El porvenir es largo

  • Ed. Espasa Calpe Argentina S.A./Ediciones Destino. Marzo de 1993

Un párrafo de la PRESENTACIÓN del libro escrita por Olivier Corpet y Yann Moulier Boutang

En marzo de 1985, decidido por fin a contar la “historia”, desde su punto de vista, Louis Althusser escribió a varios amigos suyos en el extranjero para pedirles que le mandaran todos los recortes de prensa que le concernían y que habían aparecido en sus países respectivos después de noviembre de 1980. Hizo lo propio con la prensa francesa y recogió o pidió a sus amigos que le procuraran documentación abundante, sobre los problemas jurídicos del no ha lugar  y sobre el artículo 64 del Código Penal de 1838, así como sobre el tema de los dictámenes psiquiátricos. Además pidió a algunos amigos íntimos que le facilitaran sus “diarios”  correspondientes a aquellos años, o le contaran los acontecimientos que, en ciertos aspectos, él no recordaba. Interrogó a su psiquiatra y a su psicoanalista sobre los tratamientos que siguió, las medicinas que tuvo que tomar, recoge en hojas sueltas o en agendas todo un conjunto de hechos, acontecimientos, comentarios, reflexiones, citas, palabras sueltas, en resumen, indicios tanto factuales y personales, como políticos o psicoanalíticos. En sus archivos quedan las huellas de todo este trabajo de elaboración que sirvió para la redacción de El porvenir es largo”.

El porvenir es largo (1985)

Introducción

Es probable que consideren sorprendente que no me resigne al silencio después de la acción que cometí y, también, del no ha lugar que la sancionó y del que, como se suele decir, me he beneficiado.

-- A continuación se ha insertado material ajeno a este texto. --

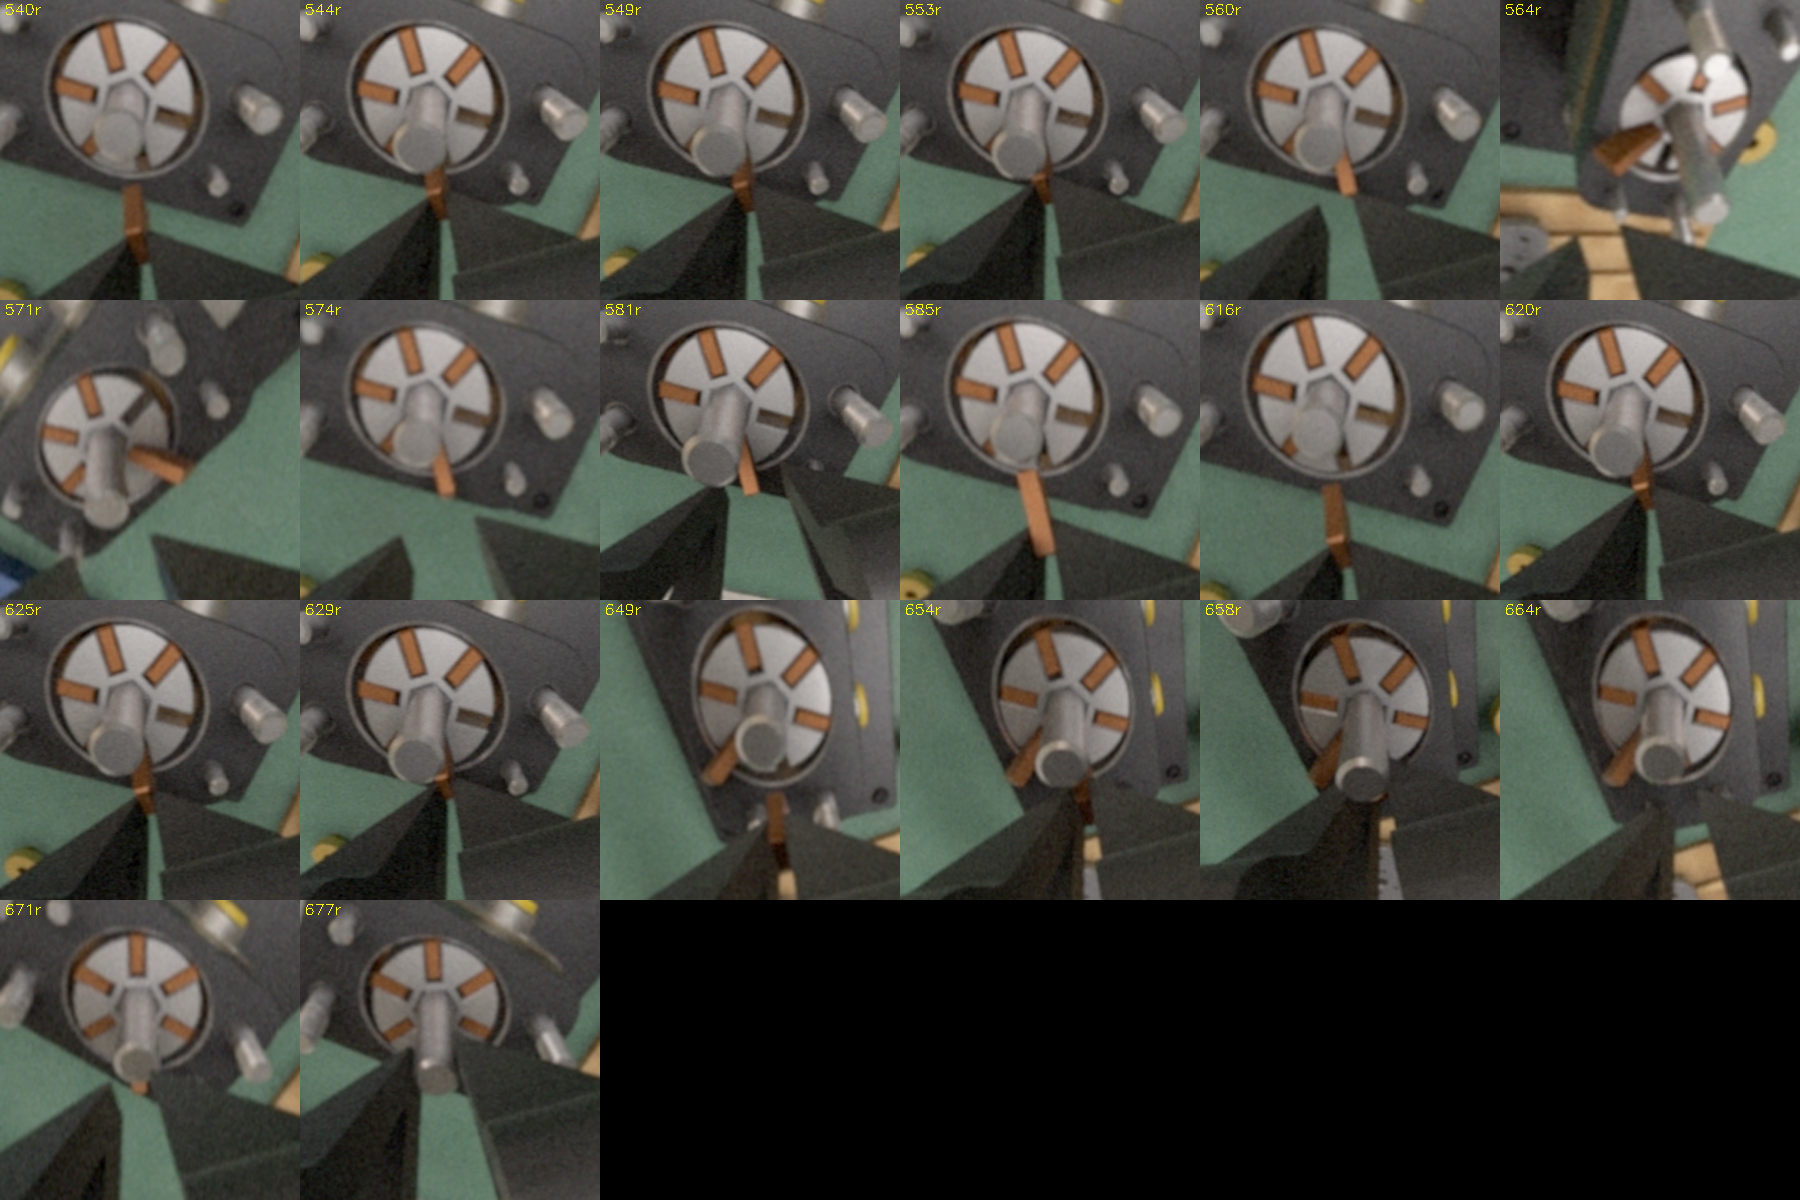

Sin embargo, de no haber tenido tal beneficio, hubiera debido comparecer; y si hubiera comparecido habría tenido que responder.

Este libro es la respuesta a la que, en otras circunstancias, habría estado obligado. Y cuanto pido, es que se me conceda; que se me conceda ahora lo que entonces habría sido una obligación.

Naturalmente, tengo consciencia de que la respuesta que intento aquí no sigue ni las reglas de una comparecencia, que no tuvo lugar, ni la forma en que se habría desarrollado. No obstante, me pregunto si la ausencia de dicha comparecencia, pasada y para siempre, de sus reglas y de su forma, no muestra en definitiva, más aún lo que yo había intentado decir para la evaluación pública y su libertad. En cualquier caso, así lo deseo. Es mi destino no pensar en calmar una inquietud más que exponiéndome indefinidamente a otras.

Parte I

Tal y como he conservado el recuerdo intacto y preciso hasta sus mínimos detalles, grabado en mí a través de todas mis pruebas y para siempre, entre dos noches, aquella de la que salía sin saber cuál era, y aquella en la que entraría, ya diré cuándo y cómo: he aquí la escena del homicidio tal y como lo viví.

De pronto me veo levantado, en bata, al pie de la cama en mi apartamento de l’École Normale. Una luz gris de noviembre —era el domingo 16 hacia las nueve de la mañana— entra por la izquierda, por una ventana alta, encuadrada desde hace años por unas cortinas muy viejas, rojo Imperio, desgarradas por el tiempo y quemadas por el sol, e ilumina los pies de mi cama.

Frente a mí: Hélène, tumbada de espaldas, también en bata.

Sus caderas reposan sobre el borde de la cama, las piernas abandonadas sobre la moqueta del suelo.

Arrodillado muy cerca de ella, inclinado sobre su cuerpo estoy dándole un masaje en el cuello. A menudo le doy masajes en silencio, en la nuca, la espalda y los riñones: aprendí la técnica de un camarada de cautiverio, el amigo Clerc, un futbolista profesional, experto en todo.

Pero en esta ocasión, el masaje es en la parte delantera de su cuello. Apoyo los dos pulgares en el hueco de la carne que bordea lo alto del esternón y voy llegando lentamente, un pulgar hacia la derecha, otro un poco sesgado hacia la izquierda, hasta la zona más dura encima de las orejas. El masaje es en V. Siento una gran fatiga muscular en los antebrazos: es verdad, dar masajes siempre me produce dolor en el antebrazo.

La cara de Hélène está inmóvil y serena, sus ojos abiertos miran al techo.

Y de repente, me sacude el terror: sus ojos están interminablemente fijos y, sobre todo, la punta de la lengua reposa, insólita y apacible, entre sus dientes y labios.

Ciertamente, ya había visto muertos, pero en mi vida había visto el rostro de una estrangulada. Y, no obstante, sé que es una estrangulada. Pero, ¿cómo? Me levanto y grito: ¡He estrangulado a Hélène!